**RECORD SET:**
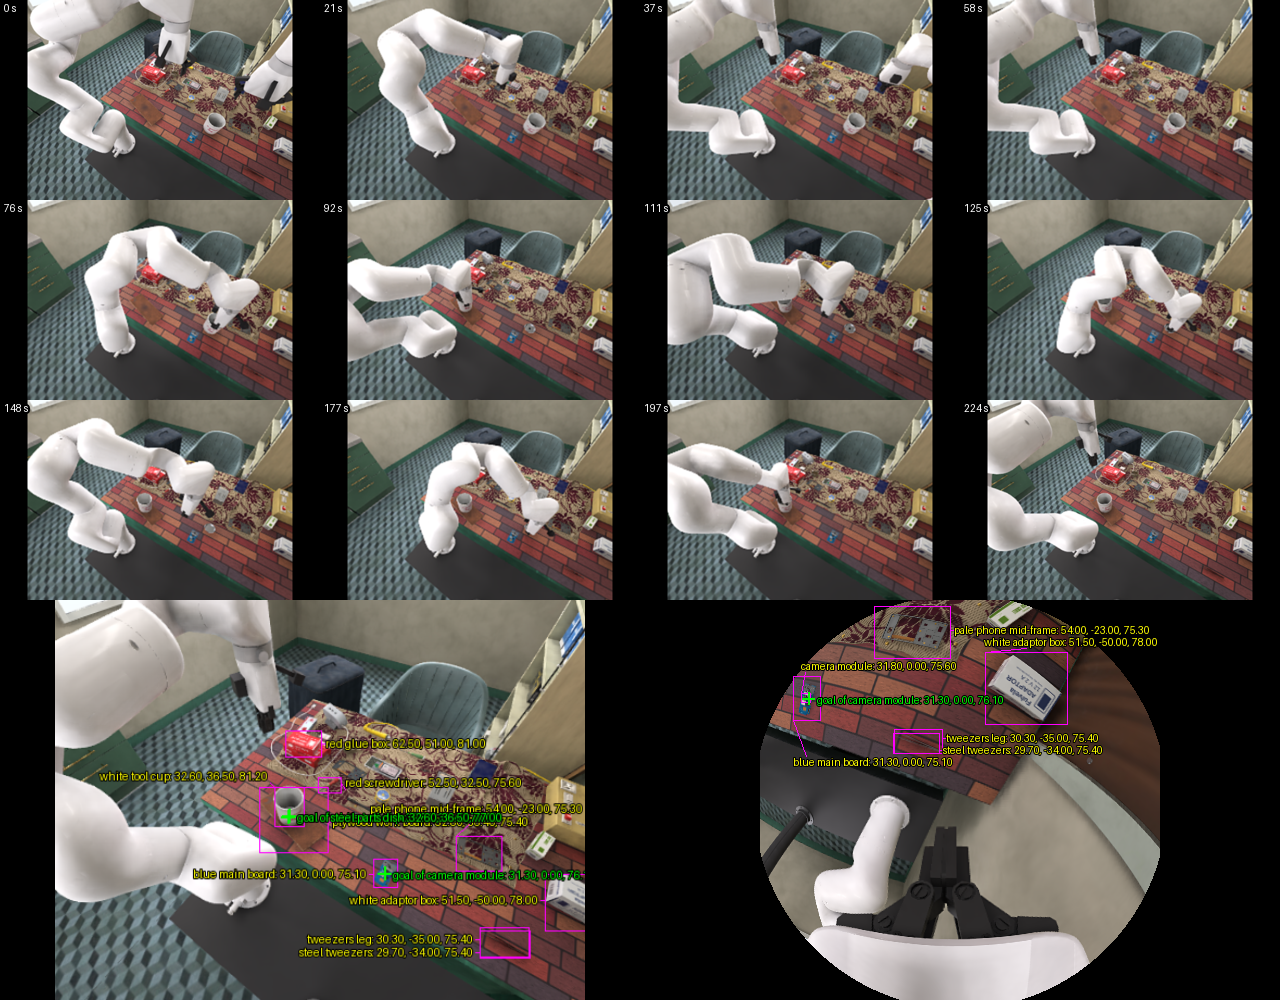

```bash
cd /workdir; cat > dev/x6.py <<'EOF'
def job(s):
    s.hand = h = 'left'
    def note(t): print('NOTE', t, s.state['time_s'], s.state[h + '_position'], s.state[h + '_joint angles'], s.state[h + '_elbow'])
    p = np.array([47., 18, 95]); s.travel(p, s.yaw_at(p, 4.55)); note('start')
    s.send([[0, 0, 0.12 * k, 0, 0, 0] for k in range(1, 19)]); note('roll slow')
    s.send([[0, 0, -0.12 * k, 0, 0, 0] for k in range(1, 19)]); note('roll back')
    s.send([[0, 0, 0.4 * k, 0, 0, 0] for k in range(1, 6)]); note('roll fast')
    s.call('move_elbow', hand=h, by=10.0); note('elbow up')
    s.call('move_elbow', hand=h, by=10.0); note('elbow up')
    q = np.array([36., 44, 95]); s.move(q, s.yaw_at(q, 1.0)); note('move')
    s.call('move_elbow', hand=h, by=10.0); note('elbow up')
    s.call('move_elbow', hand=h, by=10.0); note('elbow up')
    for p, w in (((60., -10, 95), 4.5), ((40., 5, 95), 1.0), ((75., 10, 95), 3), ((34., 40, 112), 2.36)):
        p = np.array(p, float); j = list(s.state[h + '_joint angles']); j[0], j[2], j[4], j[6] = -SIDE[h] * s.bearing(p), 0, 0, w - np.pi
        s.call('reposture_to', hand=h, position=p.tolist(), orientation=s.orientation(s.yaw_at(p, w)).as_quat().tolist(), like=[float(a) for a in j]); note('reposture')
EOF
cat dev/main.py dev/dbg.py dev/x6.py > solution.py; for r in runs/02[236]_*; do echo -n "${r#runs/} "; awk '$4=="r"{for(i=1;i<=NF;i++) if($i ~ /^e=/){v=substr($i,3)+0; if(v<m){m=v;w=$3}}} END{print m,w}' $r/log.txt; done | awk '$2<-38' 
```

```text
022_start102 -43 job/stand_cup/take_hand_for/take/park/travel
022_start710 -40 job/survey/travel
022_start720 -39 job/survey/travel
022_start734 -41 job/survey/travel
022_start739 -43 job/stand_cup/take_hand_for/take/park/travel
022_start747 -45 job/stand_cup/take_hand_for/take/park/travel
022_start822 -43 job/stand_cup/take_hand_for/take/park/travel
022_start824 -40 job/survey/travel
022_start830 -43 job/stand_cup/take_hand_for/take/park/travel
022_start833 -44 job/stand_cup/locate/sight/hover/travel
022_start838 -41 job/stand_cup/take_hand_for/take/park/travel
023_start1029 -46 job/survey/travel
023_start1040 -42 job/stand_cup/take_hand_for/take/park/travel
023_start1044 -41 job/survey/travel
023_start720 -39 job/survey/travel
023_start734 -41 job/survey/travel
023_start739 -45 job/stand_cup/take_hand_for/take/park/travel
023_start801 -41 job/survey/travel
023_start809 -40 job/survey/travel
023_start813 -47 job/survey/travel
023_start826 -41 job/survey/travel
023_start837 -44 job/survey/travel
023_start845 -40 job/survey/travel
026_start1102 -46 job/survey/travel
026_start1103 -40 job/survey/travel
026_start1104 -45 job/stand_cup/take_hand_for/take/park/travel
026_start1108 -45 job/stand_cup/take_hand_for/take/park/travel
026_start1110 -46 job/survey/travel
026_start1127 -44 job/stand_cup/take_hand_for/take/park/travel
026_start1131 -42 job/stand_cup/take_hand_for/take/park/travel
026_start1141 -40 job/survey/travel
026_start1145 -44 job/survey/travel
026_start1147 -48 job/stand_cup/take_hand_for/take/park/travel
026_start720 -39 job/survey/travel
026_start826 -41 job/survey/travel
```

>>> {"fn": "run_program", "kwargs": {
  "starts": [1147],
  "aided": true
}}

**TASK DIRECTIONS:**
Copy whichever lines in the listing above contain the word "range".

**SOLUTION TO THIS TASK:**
    s.send([[0, 0, 0.12 * k, 0, 0, 0] for k in range(1, 19)]); note('roll slow')
    s.send([[0, 0, -0.12 * k, 0, 0, 0] for k in range(1, 19)]); note('roll back')
    s.send([[0, 0, 0.4 * k, 0, 0, 0] for k in range(1, 6)]); note('roll fast')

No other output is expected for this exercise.